Tuesday, 13 June 2017

ARE YOU A LEADER OR A MANAGER?

THE CRUCIAL DIFFERENCE BETWEEN LEADER AND MANAGER.

It’s been said many times by many different people that everything rises or falls on leadership. I don’t think that’s ever truer than in ministry. Charles McKay, a former professor at California Baptist College, used to say that if you want to know the temperature of your church, put the thermometer in your mouth. That’s a good statement. You can’t ever take people farther than you are yourself, spiritually or any other way.

I remember when I was interviewed. I was asked about starting a new church. He said, “How important is location?” I said it’s very important, the second most important thing. But the most important thing is not location, but leadership in a church. I see churches in great locations that aren’t doing anything and I see churches with good leadership in poor locations doing great things.

Leadership is the key.

You don’t have to be a charismatic leader (in the emotional sense) to be a great leader. Some of the greatest charismatic leaders of this century were also the worst — Stalin, Mao, Hitler. They were all very charismatic people, so personality has nothing to do with dynamic leadership.

Leadership and vision.

It’s not the charisma of the leader that matters; but the vision of the leader. Whatever your assignment may be in your church, no matter what your ministry concentration may be, your number one responsibility of leadership in that area is to continually clarify and communicate the vision of that particular ministry. You must constantly answer the question: Why are we here? If you don’t know the answer, you can’t lead. As a pastor, it's your job to keep the members on track with the original New Testament purpose of the church.

Leader or manager.

Vision is the main difference between leadership and management.
Management consists primarily of three things:
1. Analysis.
2. Problem solving and.
3. Planning.
If you go to any management course they’ll be composed of those three things. But leadership consists of vision and values and the communication of those things. If you don’t clarify the purposes as the leader, who’s going to?
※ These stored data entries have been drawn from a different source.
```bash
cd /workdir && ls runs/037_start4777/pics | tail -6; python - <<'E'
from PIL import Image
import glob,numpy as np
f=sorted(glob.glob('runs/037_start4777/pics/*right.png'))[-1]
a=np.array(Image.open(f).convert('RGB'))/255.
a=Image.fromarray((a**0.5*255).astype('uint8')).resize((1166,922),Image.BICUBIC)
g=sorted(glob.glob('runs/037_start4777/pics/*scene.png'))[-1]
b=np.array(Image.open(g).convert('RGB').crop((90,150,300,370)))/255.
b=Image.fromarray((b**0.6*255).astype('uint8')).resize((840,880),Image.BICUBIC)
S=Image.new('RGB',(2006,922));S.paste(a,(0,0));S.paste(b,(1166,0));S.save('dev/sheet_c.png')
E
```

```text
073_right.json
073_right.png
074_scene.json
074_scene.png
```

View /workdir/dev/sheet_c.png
Most churches are over-managed and under-led. Your church needs to be managed, but it also needs to be led. You have to have both. When you only have management in the church, you get the problem of paralysis of analysis. It’s like “Ready… Aim … Aim … Aim …” And they never fire. Management without leadership results in constantly analyzing and looking, but never actually doing anything. Don’t get me wrong. You need managers within the church as well. Without them you end up with a church that says, “Ready…. Fire!” without ever taking the time to aim. You need both.

The power of vision.

Some people have dreams, but not vision. There is a difference. A vision is a pragmatic dream. Lots of people have great dreams. They have grand ideas of all they would like to accomplish, but they can never get their dreams in a concrete form where they can do something about it. A vision is a dream that can be implemented. It’s specific. Nothing becomes dynamic until it becomes specific.